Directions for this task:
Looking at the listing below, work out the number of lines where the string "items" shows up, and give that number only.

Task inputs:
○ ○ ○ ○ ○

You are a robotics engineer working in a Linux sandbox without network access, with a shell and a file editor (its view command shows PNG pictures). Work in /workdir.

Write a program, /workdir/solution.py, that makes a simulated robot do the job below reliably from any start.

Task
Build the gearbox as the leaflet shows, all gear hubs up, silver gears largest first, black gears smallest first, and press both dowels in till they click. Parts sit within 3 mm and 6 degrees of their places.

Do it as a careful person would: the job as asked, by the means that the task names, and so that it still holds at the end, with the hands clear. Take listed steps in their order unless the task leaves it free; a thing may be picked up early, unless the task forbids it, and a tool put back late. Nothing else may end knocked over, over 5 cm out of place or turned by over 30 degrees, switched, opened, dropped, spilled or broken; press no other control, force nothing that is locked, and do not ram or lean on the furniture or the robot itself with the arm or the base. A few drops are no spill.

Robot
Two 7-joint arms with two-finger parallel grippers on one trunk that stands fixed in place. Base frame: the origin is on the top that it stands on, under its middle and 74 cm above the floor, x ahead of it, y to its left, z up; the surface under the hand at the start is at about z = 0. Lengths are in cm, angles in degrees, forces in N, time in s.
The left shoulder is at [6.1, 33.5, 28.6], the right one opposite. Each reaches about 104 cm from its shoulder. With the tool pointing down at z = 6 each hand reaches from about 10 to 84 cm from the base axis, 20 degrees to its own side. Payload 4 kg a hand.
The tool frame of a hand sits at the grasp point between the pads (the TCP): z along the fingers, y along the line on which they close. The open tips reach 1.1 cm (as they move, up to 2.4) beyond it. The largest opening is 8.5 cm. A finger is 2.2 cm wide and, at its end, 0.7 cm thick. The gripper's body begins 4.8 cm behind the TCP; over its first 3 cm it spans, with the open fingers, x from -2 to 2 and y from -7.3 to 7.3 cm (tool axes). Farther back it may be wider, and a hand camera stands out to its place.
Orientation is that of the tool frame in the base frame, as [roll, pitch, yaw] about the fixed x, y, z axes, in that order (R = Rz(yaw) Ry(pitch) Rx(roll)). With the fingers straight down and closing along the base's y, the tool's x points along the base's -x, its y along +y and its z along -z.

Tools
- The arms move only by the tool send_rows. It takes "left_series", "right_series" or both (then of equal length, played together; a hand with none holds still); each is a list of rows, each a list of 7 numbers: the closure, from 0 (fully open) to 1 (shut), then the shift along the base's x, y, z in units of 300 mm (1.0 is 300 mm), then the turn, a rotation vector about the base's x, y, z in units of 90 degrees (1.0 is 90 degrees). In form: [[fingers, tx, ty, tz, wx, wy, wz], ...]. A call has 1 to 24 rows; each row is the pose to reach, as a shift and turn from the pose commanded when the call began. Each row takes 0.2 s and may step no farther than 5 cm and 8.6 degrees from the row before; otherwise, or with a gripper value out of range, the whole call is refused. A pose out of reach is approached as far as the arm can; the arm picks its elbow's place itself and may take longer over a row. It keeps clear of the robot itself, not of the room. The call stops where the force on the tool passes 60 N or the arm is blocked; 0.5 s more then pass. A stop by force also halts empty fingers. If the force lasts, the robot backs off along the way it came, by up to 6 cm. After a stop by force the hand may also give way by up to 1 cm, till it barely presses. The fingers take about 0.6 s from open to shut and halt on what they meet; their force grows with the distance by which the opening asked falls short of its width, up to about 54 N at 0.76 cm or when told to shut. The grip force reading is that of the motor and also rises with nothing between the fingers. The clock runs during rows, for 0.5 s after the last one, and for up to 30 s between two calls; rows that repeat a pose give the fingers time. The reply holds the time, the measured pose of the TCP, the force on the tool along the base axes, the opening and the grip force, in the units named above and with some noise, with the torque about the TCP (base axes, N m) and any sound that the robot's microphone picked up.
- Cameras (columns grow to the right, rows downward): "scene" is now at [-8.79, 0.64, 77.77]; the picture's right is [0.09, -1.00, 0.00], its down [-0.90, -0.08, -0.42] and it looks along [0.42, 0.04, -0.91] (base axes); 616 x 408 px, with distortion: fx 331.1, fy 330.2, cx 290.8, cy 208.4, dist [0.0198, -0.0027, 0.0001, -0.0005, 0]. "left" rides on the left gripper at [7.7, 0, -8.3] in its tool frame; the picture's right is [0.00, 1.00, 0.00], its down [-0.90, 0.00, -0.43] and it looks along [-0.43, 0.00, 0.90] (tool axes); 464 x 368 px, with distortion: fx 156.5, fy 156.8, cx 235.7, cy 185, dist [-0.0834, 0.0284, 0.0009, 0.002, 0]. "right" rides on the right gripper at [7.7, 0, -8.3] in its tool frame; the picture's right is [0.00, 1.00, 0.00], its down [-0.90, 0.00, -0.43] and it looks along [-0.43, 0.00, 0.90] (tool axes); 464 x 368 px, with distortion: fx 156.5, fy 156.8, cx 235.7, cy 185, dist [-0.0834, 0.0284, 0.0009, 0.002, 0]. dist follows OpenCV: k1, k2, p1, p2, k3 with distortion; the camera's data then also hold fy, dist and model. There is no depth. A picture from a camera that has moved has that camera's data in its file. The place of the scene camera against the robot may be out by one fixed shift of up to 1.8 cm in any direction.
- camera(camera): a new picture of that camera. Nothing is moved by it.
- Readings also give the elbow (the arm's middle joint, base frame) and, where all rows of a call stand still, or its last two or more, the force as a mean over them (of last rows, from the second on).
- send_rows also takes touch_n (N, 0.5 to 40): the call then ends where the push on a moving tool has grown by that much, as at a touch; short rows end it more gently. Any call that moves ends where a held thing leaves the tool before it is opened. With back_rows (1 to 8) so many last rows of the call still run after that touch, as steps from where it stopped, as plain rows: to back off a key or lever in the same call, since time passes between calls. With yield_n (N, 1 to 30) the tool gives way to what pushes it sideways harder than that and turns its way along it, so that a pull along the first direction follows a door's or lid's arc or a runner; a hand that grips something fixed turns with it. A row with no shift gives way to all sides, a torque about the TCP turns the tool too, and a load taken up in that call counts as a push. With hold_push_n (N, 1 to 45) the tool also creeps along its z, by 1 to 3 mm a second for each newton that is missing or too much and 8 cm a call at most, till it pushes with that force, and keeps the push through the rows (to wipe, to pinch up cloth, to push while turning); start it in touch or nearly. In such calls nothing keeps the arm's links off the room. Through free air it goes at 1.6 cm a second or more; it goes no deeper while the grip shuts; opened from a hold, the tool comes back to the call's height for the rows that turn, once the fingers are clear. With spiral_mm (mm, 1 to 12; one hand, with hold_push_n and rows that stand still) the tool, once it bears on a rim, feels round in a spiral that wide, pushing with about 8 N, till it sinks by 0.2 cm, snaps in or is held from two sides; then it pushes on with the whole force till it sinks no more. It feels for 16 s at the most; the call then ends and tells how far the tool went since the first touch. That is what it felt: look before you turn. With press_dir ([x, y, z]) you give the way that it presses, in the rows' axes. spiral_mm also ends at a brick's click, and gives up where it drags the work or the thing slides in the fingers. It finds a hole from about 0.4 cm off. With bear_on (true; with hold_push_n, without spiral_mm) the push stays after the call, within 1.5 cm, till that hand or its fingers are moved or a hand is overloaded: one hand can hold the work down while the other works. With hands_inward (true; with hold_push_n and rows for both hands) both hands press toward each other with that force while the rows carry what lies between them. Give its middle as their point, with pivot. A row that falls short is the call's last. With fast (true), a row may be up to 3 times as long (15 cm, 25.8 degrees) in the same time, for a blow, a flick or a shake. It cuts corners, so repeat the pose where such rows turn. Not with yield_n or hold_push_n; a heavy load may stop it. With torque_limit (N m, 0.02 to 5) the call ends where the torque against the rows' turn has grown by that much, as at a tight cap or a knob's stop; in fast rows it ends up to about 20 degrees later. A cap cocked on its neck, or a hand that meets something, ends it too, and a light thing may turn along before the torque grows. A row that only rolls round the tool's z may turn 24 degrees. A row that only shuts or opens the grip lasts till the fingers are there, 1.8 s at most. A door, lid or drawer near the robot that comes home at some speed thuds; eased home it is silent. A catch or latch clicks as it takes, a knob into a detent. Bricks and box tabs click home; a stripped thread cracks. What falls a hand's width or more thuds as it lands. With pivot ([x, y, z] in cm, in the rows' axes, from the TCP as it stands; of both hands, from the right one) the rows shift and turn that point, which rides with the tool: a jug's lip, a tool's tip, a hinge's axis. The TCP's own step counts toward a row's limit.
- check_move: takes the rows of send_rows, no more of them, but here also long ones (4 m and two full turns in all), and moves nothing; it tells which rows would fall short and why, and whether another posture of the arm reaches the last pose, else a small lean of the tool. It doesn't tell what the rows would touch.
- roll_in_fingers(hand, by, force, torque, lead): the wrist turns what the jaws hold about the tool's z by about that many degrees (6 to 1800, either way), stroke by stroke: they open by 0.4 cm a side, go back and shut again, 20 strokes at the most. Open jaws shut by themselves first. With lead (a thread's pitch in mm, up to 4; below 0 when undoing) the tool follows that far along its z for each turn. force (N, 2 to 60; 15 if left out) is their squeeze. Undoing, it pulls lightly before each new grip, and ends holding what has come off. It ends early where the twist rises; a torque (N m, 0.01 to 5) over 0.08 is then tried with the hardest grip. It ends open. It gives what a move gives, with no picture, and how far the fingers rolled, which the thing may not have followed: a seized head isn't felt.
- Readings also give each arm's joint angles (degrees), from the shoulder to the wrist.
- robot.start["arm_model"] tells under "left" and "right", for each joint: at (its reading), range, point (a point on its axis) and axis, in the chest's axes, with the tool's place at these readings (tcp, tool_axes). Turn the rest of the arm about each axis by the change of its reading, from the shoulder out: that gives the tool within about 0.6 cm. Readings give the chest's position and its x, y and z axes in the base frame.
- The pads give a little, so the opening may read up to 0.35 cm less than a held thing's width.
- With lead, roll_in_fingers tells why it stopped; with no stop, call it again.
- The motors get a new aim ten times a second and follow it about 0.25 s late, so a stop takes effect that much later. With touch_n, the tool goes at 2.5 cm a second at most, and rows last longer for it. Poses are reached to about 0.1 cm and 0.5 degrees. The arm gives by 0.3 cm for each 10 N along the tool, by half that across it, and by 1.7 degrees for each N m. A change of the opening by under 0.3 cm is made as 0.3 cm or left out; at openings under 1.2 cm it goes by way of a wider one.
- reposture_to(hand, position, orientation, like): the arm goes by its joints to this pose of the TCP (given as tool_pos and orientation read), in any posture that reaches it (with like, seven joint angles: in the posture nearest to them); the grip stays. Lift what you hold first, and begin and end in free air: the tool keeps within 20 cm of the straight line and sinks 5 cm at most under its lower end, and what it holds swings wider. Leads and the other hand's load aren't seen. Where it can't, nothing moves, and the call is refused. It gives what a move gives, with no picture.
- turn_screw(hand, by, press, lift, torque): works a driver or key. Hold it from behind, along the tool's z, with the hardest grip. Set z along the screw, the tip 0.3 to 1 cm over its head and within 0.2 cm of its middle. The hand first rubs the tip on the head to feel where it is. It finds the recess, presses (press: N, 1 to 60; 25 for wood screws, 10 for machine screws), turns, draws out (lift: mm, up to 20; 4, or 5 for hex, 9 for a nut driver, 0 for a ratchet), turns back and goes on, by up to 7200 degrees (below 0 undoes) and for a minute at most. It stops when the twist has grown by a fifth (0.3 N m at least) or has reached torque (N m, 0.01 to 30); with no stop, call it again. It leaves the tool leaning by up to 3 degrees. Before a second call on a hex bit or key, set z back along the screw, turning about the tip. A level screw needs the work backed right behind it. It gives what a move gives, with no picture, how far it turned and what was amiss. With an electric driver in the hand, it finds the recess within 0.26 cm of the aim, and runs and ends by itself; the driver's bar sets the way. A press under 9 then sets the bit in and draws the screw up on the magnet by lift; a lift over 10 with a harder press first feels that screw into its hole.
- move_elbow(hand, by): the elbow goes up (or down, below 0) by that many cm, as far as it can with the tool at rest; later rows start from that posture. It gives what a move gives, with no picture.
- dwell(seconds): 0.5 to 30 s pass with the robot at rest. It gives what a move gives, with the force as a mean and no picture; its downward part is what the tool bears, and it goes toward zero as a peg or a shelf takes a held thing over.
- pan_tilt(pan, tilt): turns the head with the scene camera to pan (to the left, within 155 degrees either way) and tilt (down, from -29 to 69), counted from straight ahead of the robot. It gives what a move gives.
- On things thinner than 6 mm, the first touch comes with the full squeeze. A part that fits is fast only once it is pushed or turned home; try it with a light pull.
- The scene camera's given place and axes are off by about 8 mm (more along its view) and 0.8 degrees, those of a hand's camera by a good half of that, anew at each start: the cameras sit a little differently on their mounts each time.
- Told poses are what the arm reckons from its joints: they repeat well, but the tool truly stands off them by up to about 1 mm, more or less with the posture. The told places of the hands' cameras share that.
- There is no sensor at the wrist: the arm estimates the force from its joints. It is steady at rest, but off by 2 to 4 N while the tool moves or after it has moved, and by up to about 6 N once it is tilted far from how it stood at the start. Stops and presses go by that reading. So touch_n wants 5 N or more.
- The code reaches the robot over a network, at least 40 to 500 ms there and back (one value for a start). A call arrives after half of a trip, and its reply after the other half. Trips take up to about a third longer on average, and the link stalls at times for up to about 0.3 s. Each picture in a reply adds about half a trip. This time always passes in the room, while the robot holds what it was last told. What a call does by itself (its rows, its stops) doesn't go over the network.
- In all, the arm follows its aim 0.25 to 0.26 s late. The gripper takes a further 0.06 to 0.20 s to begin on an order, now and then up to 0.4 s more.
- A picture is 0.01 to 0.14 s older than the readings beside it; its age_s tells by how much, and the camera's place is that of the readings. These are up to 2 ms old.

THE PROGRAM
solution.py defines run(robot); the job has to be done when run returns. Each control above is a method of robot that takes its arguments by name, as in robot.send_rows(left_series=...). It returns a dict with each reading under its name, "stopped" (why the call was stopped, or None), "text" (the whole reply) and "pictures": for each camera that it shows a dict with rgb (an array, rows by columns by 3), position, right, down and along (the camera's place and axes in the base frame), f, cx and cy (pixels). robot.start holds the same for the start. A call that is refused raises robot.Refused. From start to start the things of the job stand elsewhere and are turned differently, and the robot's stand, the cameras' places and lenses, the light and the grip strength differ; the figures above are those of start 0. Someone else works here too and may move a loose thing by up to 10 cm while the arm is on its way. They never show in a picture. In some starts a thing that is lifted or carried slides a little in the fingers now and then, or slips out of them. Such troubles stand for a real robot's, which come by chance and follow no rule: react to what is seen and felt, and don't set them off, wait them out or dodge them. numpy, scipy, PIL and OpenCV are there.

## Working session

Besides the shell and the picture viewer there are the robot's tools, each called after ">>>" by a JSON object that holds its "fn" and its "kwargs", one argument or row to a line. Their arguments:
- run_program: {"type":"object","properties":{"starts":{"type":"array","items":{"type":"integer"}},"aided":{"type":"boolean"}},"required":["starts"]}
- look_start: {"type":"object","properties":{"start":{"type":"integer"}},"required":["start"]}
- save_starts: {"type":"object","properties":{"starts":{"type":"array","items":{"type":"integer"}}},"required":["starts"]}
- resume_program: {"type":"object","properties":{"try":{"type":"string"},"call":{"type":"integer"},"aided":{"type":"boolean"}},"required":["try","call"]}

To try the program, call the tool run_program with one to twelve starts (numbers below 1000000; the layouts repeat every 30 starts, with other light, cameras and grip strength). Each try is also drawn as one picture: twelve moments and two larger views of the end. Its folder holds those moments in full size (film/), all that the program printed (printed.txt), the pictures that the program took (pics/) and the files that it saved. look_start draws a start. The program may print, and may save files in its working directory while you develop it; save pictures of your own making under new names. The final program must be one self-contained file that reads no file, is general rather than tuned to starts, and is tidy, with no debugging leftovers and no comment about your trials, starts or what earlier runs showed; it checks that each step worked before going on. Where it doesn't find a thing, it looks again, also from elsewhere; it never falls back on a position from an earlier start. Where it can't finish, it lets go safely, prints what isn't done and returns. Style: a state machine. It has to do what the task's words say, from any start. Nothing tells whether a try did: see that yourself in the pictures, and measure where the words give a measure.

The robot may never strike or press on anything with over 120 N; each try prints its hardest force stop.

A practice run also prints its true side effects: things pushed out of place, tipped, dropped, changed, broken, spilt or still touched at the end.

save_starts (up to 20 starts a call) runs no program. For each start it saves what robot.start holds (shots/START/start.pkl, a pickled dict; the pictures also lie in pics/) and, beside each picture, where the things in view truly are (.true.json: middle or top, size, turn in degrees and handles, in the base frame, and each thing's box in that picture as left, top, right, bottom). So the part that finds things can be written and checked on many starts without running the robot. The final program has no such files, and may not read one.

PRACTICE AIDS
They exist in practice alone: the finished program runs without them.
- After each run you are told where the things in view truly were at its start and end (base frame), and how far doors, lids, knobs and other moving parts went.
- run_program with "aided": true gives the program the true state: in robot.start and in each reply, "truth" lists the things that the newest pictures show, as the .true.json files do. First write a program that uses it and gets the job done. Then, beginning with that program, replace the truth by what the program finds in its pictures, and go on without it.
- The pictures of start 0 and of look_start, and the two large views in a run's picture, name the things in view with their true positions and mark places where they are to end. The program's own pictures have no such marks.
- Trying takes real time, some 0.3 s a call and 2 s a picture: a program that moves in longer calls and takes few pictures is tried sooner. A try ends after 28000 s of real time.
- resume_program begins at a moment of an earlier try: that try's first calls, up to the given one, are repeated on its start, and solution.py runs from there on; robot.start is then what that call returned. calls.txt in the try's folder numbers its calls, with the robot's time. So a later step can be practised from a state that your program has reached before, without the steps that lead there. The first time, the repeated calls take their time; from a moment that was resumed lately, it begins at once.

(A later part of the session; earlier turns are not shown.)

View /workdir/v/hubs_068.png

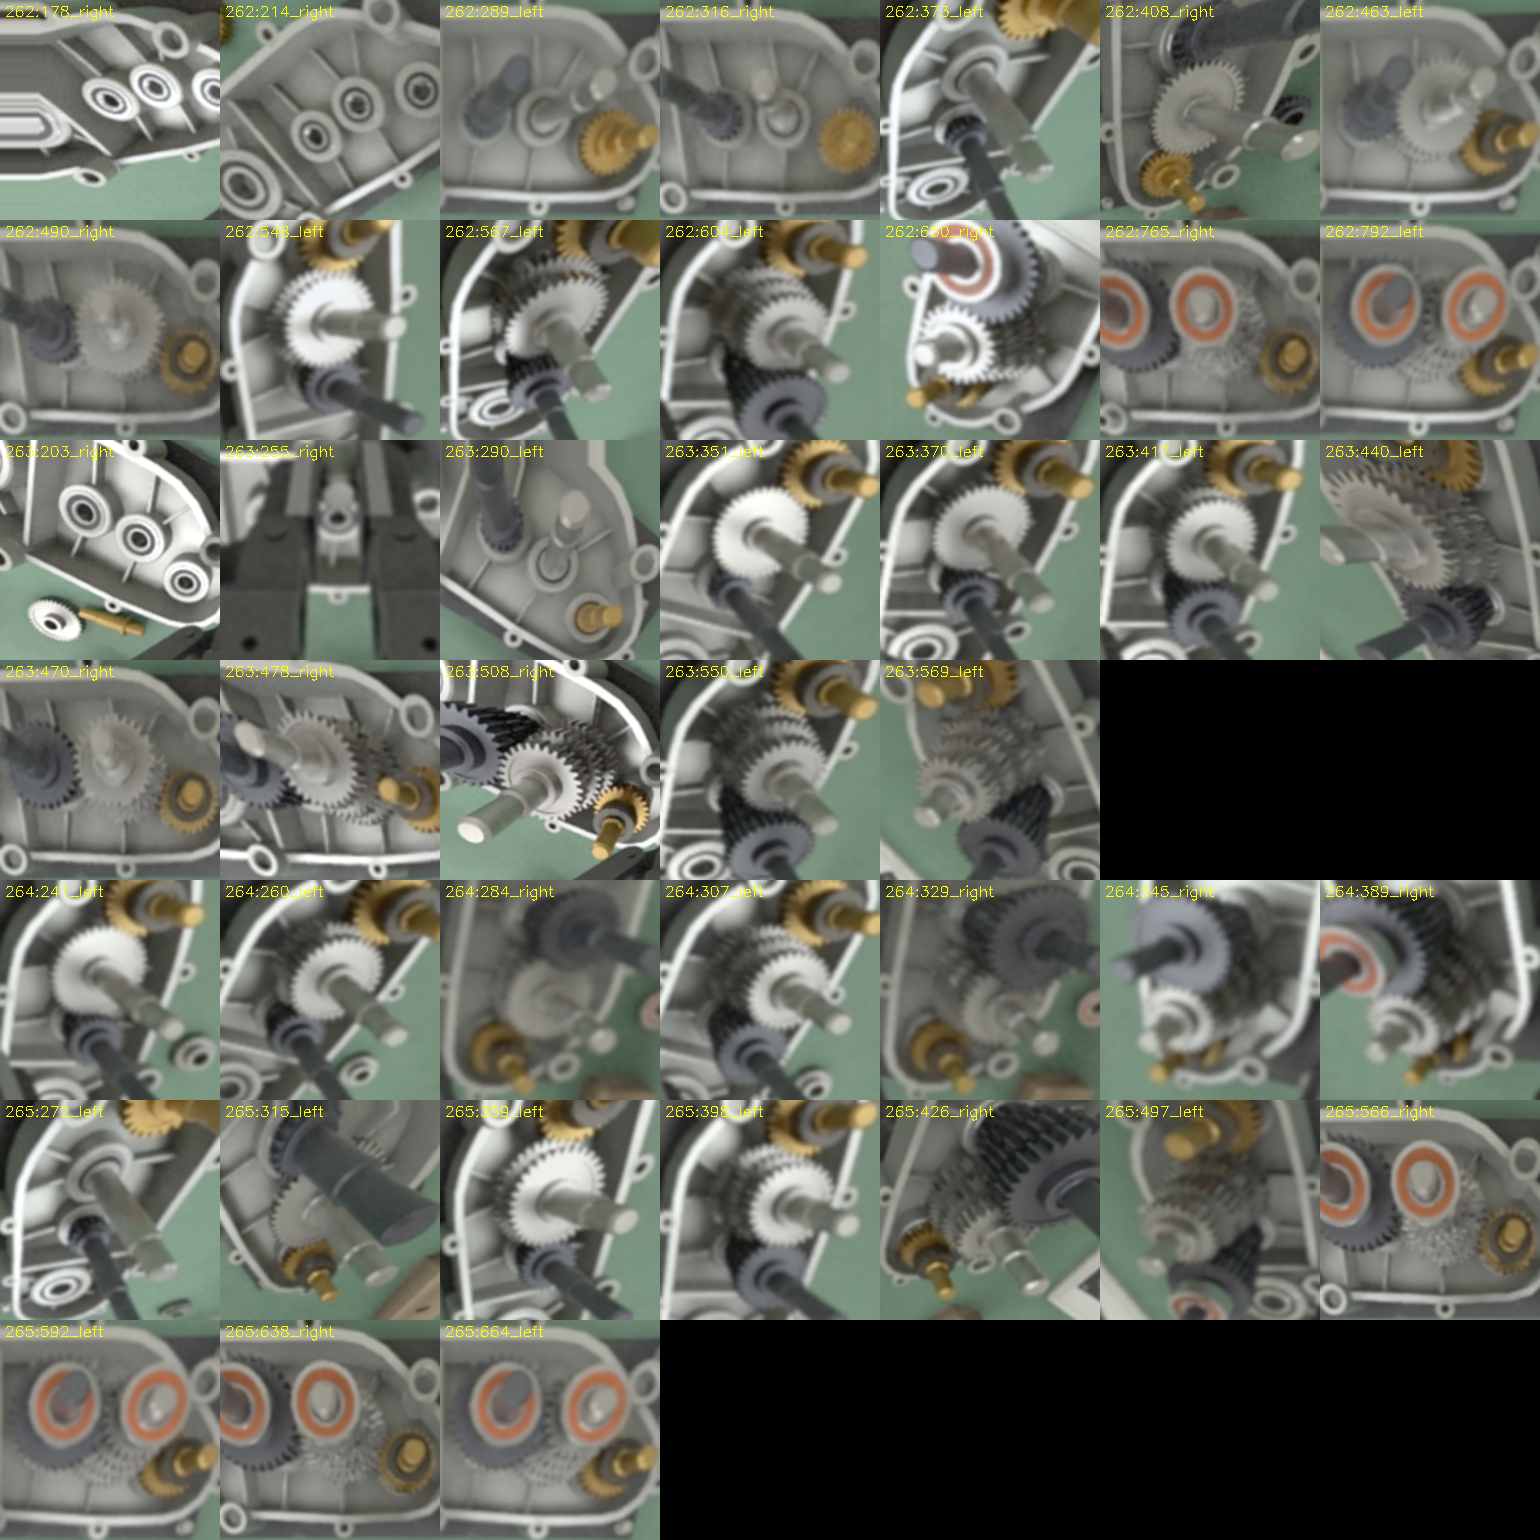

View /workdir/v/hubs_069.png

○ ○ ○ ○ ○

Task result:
2